In the heart of Uganda, data scientist Ernest Mwebaze has turned the nation’s linguistic diversity into a computational asset, building Sunflower LLM to support 31 of the country’s native tongues.

Rather than relying on the dominant Western providers, Mwebaze chose Qwen 3, an open‑source model from Alibaba’s cloud division. His decision echoes a wider trend across Africa, where developers increasingly turn to Chinese platforms such as DeepSeek, Qwen and Kimi to train models in local languages.

Speed, cost and openness drive the switch. Chinese models are reported to be cheaper to train and easier to deploy than their Western counterparts. For example, Kimi’s pricing sits at roughly $3.40 per million output tokens, compared with $25 for Anthropic’s Opus and $30 for OpenAI’s GPT‑5.5. The open‑source nature of Qwen and DeepSeek also allows developers to modify architectures and fine‑tune on limited data sets.

Data scarcity remains a key barrier. UNESCO estimates that Africa hosts between 1,500 and 3,000 languages, many of which have little written or digital content. Mwebaze notes that “if models are only available in certain western languages, you’re excluding a lot of people from this technology revolution.” He adds that a child who speaks English can use ChatGPT, whereas a child who does not speak English cannot.

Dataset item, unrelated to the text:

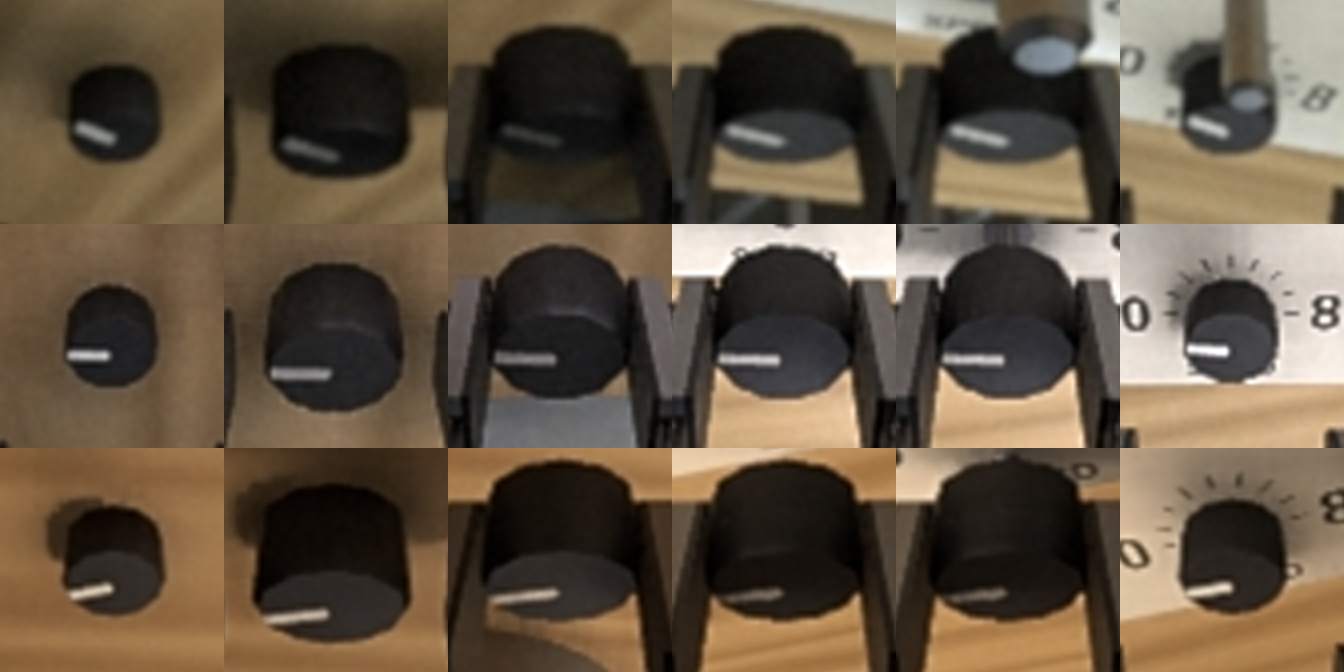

Researchers such as Shikoh Gitau argue that small, specialized language models—SLMs and SSLMs—are the most realistic path forward. Gitau says Africa will “win AI on minimum viable intelligence” and that the best platforms for building these models are currently Chinese. Her research shows that building a model for an African language can be three to thirty times more expensive than for English, a phenomenon she calls “tokenization bias.” The difficulty of tokenizing poorly documented languages increases computational requirements and, consequently, cost.

In response, the Chinese government has launched an AI competition for young African developers, offering study visits to China and training on Chinese models.

The growing reliance on Chinese AI raises questions about long‑term dependency. Gitau warns that “we are locked in an ecosystem that doesn’t have policies that you can extract yourself from.” Mwebaze echoes this concern but also notes that African developers are not bound to a geopolitical conflict between the United States and China. He says, “the United States and China see themselves in a race for AI dominance, but for African developers, it is a choice between technologies, and they will choose whichever one works best for them.”

Other options exist. Mwebaze has experimented with Google’s Gemma, a smaller model that can run on phones and be fine‑tuned for speech and text—important for low‑literacy contexts. He says the training cost of Gemma is comparable to Qwen, but he remains one of the few African developers working with the model. Microsoft is also active in the region, offering training programs for 3 million Africans and access to Azure and GitHub.

The current landscape shows that African AI is largely written in languages that Western companies are not prioritizing. The dominance of Chinese platforms is not guaranteed, but the combination of lower cost, open‑source licensing and suitability for low‑resource languages gives them a decisive advantage for now. The next phase will depend on whether new entrants can match these advantages or whether African developers continue to adopt the existing Chinese ecosystem.

In summary, African developers are building local language models on Chinese platforms because they are faster, cheaper and more open than Western alternatives. The cost of training for African languages remains high, but small, specialized models mitigate the problem. Chinese government initiatives and industry support reinforce the trend, while concerns about dependency and geopolitical implications persist. The future of AI in Africa will hinge on whether new technologies can provide comparable performance and affordability without the same level of reliance on Chinese infrastructure.